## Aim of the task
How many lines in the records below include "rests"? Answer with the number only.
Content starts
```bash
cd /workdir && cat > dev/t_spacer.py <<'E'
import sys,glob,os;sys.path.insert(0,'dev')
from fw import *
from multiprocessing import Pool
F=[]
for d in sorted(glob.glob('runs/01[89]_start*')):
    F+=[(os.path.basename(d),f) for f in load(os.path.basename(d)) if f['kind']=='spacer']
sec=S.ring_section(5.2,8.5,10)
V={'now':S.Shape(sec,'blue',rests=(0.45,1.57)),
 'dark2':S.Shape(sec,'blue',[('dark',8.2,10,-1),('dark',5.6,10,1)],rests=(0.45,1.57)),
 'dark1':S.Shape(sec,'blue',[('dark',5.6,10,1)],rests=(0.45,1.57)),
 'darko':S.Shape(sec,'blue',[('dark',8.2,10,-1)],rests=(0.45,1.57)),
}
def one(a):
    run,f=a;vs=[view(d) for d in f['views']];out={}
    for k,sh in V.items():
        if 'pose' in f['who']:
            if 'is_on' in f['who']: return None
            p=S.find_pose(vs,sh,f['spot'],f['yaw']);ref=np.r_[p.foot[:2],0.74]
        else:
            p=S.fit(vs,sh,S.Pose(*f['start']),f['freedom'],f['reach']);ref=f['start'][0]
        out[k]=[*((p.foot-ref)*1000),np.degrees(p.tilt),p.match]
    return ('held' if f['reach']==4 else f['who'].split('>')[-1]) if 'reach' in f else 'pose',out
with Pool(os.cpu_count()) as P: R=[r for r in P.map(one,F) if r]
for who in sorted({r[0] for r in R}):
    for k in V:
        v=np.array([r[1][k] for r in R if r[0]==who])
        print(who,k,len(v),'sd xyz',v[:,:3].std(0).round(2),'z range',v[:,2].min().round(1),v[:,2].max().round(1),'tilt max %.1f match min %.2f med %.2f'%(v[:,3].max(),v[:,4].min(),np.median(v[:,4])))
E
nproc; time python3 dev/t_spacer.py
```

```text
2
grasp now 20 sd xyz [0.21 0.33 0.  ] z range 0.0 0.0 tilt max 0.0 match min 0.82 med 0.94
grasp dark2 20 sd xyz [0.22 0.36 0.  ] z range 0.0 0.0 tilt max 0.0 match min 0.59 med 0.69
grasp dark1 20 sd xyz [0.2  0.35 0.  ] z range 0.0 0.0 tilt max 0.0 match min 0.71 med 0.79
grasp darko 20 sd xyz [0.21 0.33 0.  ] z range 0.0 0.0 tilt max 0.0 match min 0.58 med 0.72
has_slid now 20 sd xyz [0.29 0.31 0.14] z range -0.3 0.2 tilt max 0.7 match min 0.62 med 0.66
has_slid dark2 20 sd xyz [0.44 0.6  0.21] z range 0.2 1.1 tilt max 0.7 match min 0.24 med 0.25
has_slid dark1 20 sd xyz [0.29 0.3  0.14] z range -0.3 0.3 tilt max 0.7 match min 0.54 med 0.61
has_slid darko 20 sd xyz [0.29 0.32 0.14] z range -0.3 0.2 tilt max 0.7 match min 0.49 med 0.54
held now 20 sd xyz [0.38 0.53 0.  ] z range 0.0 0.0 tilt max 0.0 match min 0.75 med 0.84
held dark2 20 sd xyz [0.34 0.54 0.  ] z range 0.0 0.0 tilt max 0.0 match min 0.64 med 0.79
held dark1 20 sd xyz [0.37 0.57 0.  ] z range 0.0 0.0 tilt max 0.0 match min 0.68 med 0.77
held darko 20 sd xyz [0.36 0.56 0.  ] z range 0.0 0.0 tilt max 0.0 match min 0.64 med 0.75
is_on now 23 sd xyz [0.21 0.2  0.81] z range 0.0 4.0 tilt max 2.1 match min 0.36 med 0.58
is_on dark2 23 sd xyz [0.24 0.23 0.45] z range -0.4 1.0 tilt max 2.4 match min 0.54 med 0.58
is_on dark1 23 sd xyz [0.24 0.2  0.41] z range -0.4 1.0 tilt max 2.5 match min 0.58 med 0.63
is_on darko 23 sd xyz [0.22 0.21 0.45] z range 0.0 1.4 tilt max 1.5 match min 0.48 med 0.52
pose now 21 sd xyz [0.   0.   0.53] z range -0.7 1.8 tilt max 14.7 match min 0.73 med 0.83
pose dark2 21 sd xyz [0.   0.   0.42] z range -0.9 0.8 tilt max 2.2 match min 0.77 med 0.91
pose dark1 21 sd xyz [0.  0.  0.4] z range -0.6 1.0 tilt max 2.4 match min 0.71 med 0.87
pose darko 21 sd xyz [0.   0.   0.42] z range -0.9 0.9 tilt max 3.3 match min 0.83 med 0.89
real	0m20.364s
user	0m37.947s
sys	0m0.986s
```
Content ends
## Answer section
4